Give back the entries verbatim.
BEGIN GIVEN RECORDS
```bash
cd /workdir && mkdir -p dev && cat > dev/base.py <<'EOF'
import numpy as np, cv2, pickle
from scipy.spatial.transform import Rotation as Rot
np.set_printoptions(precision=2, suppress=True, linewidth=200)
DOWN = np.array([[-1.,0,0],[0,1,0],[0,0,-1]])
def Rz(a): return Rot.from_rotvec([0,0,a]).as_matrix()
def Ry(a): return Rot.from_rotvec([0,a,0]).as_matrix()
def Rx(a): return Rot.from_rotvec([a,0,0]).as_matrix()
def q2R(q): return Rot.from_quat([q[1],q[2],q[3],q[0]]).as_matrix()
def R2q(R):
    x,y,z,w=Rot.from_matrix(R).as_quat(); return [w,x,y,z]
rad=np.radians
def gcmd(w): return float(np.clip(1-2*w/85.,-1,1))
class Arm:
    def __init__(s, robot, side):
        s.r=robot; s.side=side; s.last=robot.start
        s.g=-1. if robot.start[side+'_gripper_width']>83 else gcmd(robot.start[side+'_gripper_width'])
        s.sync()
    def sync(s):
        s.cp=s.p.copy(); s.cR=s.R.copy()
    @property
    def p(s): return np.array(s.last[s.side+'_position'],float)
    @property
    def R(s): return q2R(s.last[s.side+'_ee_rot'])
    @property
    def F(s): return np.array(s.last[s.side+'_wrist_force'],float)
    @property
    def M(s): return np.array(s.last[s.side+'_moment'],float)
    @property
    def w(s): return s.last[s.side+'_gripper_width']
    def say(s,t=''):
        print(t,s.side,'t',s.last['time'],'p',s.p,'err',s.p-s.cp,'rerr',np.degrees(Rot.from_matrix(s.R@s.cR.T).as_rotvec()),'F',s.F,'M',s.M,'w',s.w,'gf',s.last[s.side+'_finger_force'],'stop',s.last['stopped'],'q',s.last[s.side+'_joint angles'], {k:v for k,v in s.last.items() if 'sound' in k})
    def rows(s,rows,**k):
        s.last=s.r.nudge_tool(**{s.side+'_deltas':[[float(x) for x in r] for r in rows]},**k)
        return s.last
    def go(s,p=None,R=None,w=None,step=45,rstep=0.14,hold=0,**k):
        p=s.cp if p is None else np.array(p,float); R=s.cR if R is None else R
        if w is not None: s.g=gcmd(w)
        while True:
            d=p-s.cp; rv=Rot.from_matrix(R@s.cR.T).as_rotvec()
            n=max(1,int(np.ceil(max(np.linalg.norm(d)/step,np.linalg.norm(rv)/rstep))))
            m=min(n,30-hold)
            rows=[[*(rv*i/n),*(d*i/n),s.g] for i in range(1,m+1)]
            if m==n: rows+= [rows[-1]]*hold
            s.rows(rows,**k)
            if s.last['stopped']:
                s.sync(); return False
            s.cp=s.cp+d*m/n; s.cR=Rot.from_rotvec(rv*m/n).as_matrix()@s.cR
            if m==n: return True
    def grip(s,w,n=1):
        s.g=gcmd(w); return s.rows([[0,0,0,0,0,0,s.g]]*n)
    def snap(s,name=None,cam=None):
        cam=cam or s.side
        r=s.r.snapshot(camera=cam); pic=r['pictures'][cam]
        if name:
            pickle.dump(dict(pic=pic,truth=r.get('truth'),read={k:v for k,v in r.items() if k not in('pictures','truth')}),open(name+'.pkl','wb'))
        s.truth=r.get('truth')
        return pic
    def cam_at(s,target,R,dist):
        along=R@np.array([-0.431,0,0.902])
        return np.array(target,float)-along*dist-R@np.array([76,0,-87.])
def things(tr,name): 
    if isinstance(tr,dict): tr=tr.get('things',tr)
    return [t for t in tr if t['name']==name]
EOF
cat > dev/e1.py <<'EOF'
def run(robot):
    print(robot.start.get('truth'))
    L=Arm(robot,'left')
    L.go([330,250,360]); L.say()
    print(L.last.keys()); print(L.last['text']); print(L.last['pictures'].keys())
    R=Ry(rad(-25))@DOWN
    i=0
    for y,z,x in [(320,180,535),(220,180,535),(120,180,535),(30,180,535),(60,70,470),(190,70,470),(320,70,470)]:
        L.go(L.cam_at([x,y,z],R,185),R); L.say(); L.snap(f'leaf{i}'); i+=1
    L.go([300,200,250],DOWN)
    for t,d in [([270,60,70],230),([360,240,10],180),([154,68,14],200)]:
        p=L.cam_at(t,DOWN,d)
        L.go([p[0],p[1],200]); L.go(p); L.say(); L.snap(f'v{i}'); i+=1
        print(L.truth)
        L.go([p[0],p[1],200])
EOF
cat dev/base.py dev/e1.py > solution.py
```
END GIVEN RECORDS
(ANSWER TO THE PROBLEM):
```bash
cd /workdir && mkdir -p dev && cat > dev/base.py <<'EOF'
import numpy as np, cv2, pickle
from scipy.spatial.transform import Rotation as Rot
np.set_printoptions(precision=2, suppress=True, linewidth=200)
DOWN = np.array([[-1.,0,0],[0,1,0],[0,0,-1]])
def Rz(a): return Rot.from_rotvec([0,0,a]).as_matrix()
def Ry(a): return Rot.from_rotvec([0,a,0]).as_matrix()
def Rx(a): return Rot.from_rotvec([a,0,0]).as_matrix()
def q2R(q): return Rot.from_quat([q[1],q[2],q[3],q[0]]).as_matrix()
def R2q(R):
    x,y,z,w=Rot.from_matrix(R).as_quat(); return [w,x,y,z]
rad=np.radians
def gcmd(w): return float(np.clip(1-2*w/85.,-1,1))
class Arm:
    def __init__(s, robot, side):
        s.r=robot; s.side=side; s.last=robot.start
        s.g=-1. if robot.start[side+'_gripper_width']>83 else gcmd(robot.start[side+'_gripper_width'])
        s.sync()
    def sync(s):
        s.cp=s.p.copy(); s.cR=s.R.copy()
    @property
    def p(s): return np.array(s.last[s.side+'_position'],float)
    @property
    def R(s): return q2R(s.last[s.side+'_ee_rot'])
    @property
    def F(s): return np.array(s.last[s.side+'_wrist_force'],float)
    @property
    def M(s): return np.array(s.last[s.side+'_moment'],float)
    @property
    def w(s): return s.last[s.side+'_gripper_width']
    def say(s,t=''):
        print(t,s.side,'t',s.last['time'],'p',s.p,'err',s.p-s.cp,'rerr',np.degrees(Rot.from_matrix(s.R@s.cR.T).as_rotvec()),'F',s.F,'M',s.M,'w',s.w,'gf',s.last[s.side+'_finger_force'],'stop',s.last['stopped'],'q',s.last[s.side+'_joint angles'], {k:v for k,v in s.last.items() if 'sound' in k})
    def rows(s,rows,**k):
        s.last=s.r.nudge_tool(**{s.side+'_deltas':[[float(x) for x in r] for r in rows]},**k)
        return s.last
    def go(s,p=None,R=None,w=None,step=45,rstep=0.14,hold=0,**k):
        p=s.cp if p is None else np.array(p,float); R=s.cR if R is None else R
        if w is not None: s.g=gcmd(w)
        while True:
            d=p-s.cp; rv=Rot.from_matrix(R@s.cR.T).as_rotvec()
            n=max(1,int(np.ceil(max(np.linalg.norm(d)/step,np.linalg.norm(rv)/rstep))))
            m=min(n,30-hold)
            rows=[[*(rv*i/n),*(d*i/n),s.g] for i in range(1,m+1)]
            if m==n: rows+= [rows[-1]]*hold
            s.rows(rows,**k)
            if s.last['stopped']:
                s.sync(); return False
            s.cp=s.cp+d*m/n; s.cR=Rot.from_rotvec(rv*m/n).as_matrix()@s.cR
            if m==n: return True
    def grip(s,w,n=1):
        s.g=gcmd(w); return s.rows([[0,0,0,0,0,0,s.g]]*n)
    def snap(s,name=None,cam=None):
        cam=cam or s.side
        r=s.r.snapshot(camera=cam); pic=r['pictures'][cam]
        if name:
            pickle.dump(dict(pic=pic,truth=r.get('truth'),read={k:v for k,v in r.items() if k not in('pictures','truth')}),open(name+'.pkl','wb'))
        s.truth=r.get('truth')
        return pic
    def cam_at(s,target,R,dist):
        along=R@np.array([-0.431,0,0.902])
        return np.array(target,float)-along*dist-R@np.array([76,0,-87.])
def things(tr,name): 
    if isinstance(tr,dict): tr=tr.get('things',tr)
    return [t for t in tr if t['name']==name]
EOF
cat > dev/e1.py <<'EOF'
def run(robot):
    print(robot.start.get('truth'))
    L=Arm(robot,'left')
    L.go([330,250,360]); L.say()
    print(L.last.keys()); print(L.last['text']); print(L.last['pictures'].keys())
    R=Ry(rad(-25))@DOWN
    i=0
    for y,z,x in [(320,180,535),(220,180,535),(120,180,535),(30,180,535),(60,70,470),(190,70,470),(320,70,470)]:
        L.go(L.cam_at([x,y,z],R,185),R); L.say(); L.snap(f'leaf{i}'); i+=1
    L.go([300,200,250],DOWN)
    for t,d in [([270,60,70],230),([360,240,10],180),([154,68,14],200)]:
        p=L.cam_at(t,DOWN,d)
        L.go([p[0],p[1],200]); L.go(p); L.say(); L.snap(f'v{i}'); i+=1
        print(L.truth)
        L.go([p[0],p[1],200])
EOF
cat dev/base.py dev/e1.py > solution.py
```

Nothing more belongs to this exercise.